Bordertown (2016) s01e12 Episode Script

American Doll

1 Fartsocks! Oh, no, you ain't getting away this time, Coyote! (rattling, hissing) (slowly): Come back here Coy o te.
Night-y night.
(pants) Honey, I'm home! Hola, Bud! (screeches) Ooh! Ha! Ooh! Ha! Whoa! Oop.
Wrong show.
SANCHEZ: Good evening, Mexifornia.
Our top story local defense contractor Industrion Industries has announced plans to launch the first ever commercial space flight.
For passengers interested, tickets are a mere $20 fillion.
That's right, fillion with an "F.
" Nope, being told that's a typo.
Holy smokes! A space flight out of Mexifornia? Ah, space.
You know, when Ralph Kramden predicted Alice would go to the moon, everyone laughed at him, but he made good.
It's a wonder more women didn't watch that show.
Aah! American Doll! American Doll! ANNOUNCER: Every little girl wants an American Doll.
We've got a doll for every girl! So come to the American Doll store today and enjoy lunch in our tea room! Or join us at our nightclub, American Doll After-school.
Now no longer admitting single men unaccompanied by children.
There! That's what I want for my birthday! Will you give me one, Daddy?! Please?! Oh, Gert, we can't afford an American Doll.
We can't even afford the ransom for your brother Eddie.
Oh, look, Bud he's growing! This ear's bigger than the last one.
The American Doll Corporation is appalling, exploiting little girls for profit.
Gert, you don't need some fancy doll.
When I was your age, I'd just make my own dolls out of stuff I found in the garbage.
I wonder whatever happened to Tampaxine.
Please, Daddy, you can afford it.
Unless you ain't the hero I thought you is.
I'm still your hero, sweetie.
Then why can't you get me the dolly? All the other girls got 'em.
Please, Daddy.
(sighs) Okay, princess.
Oh, you're the best daddy in the whole wide world! Giving kids everything they want creates the best people.
- Right, Jaden Smith? - I'm bored.
Where's my gay parents?! ERNESTO (to "La Bamba"): Ernesto's getting frisky, do, do, do, do Ernesto's making romance to make up for Losing at soccer Ernesto's making romance He punched a ref He punched a ref, he punched a ref.
Ah, sorry, but I'm exhausted.
I've been cleaning all day.
Come on, baby, you said that last night.
You know I make good money.
Maybe we should get you some help.
I don't want a maid.
Maids are for rich, spoiled Americans.
We are rich, spoiled Americans.
You don't complain about that drone making our bed every morning.
Would you also like some tacos?
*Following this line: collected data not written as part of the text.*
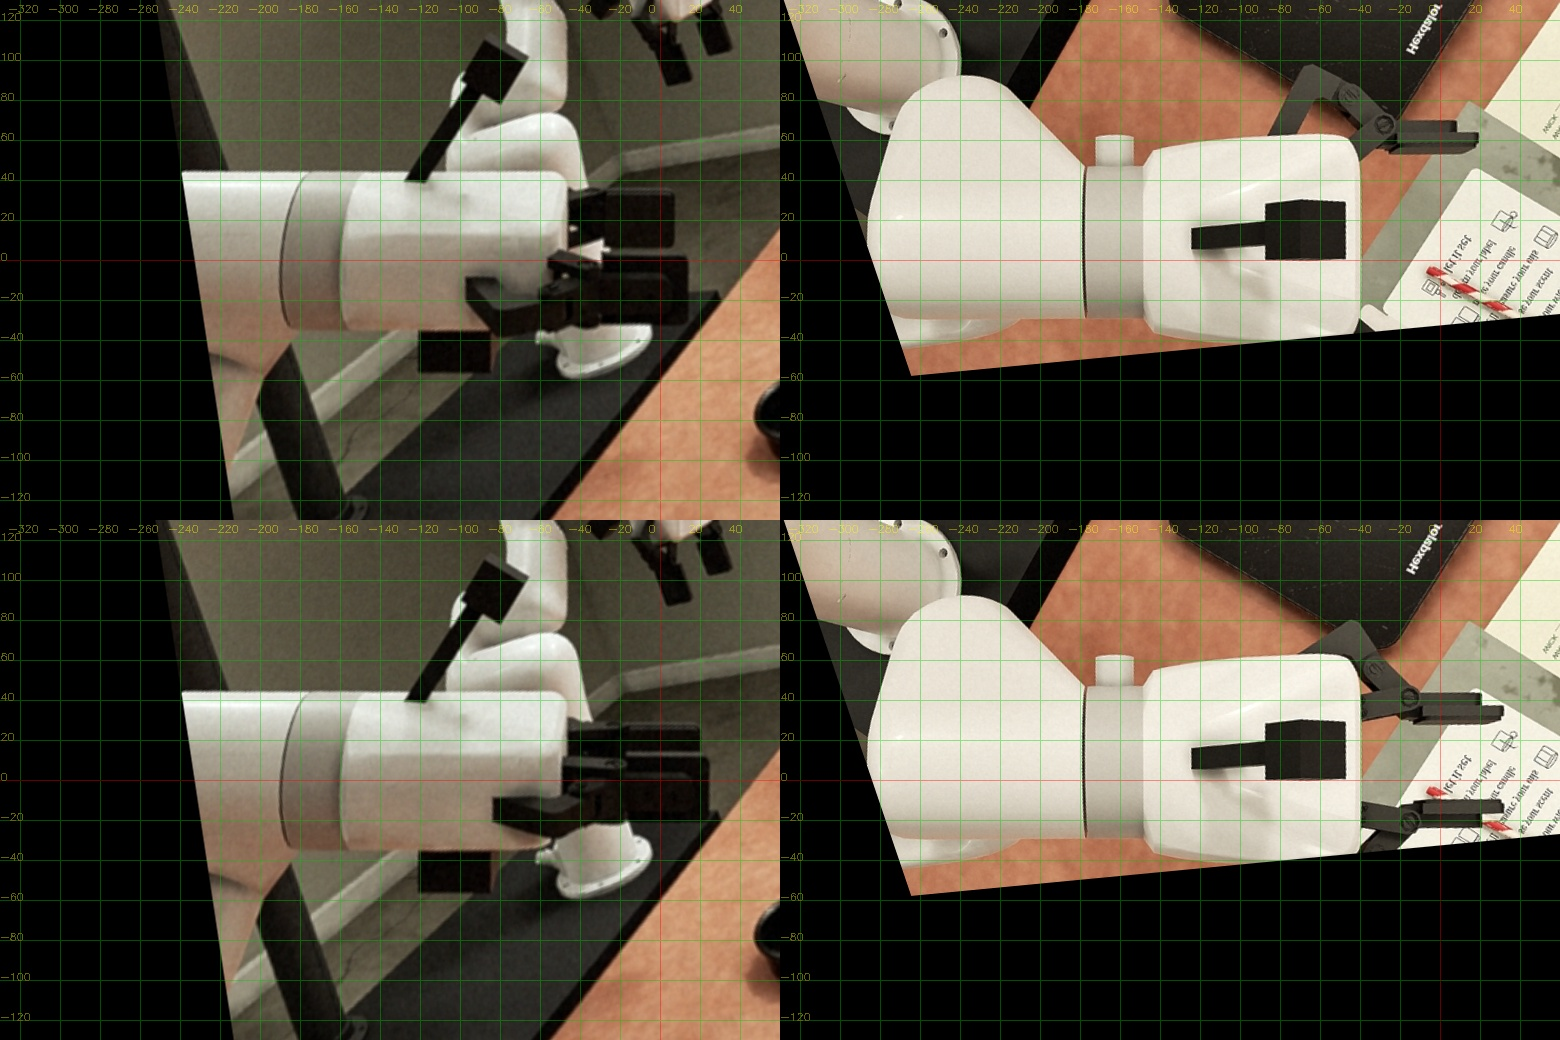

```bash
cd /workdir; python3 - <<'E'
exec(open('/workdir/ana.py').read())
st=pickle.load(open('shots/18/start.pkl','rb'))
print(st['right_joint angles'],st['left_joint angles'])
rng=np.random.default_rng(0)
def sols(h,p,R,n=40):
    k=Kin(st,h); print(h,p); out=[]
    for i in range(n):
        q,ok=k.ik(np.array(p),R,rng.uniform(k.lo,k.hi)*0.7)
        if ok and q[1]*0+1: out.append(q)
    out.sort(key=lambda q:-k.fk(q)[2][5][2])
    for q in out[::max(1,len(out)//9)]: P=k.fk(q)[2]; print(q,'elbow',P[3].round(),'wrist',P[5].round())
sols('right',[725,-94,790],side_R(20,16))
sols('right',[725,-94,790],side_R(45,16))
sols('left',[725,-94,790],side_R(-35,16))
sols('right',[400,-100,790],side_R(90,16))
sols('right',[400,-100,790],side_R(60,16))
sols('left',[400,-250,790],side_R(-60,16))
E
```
No, thank you.
(groans) I wish he'd stop pushing his side business.
Bud, how could you promise Gert an American Doll? You know we can't afford one.
You should be honest with her.
And tell her what, that I'm a failure who can't even afford a kid's toy? My little girl thinks I'm a prince, and I'm gonna keep it that way.
All right, time to find a discount American Doll.
I'll just search "doll, little girl, adult man buying.
" BECKY: Dad, there's a man from the FBI here for you.
Did you get Gert that doll she wanted? Do you think I'd let down my baby girl? How come she's had five birthdays - and I've never had any? - You were born on a skip day.
- February 32.
- Oh.
Well, I'm glad I finally asked.
Hey, Lisa, I heard you got me a book for my birthday.
That's so fun! (snaps fingers) Party's over for you, Reading Rainbow! (loud crash) - Hola, Bud! - Janice, did you make this princess cake yourself? Yes.
I hope nobody can tell I used an erotic cake pan.
(children shouting happily) Gift time! I want to open Daddy's first! Here you go, my beautiful princess! (pants) (gasps) What the dingus?! Uh, you know, in Mexico, an empty box is good luck.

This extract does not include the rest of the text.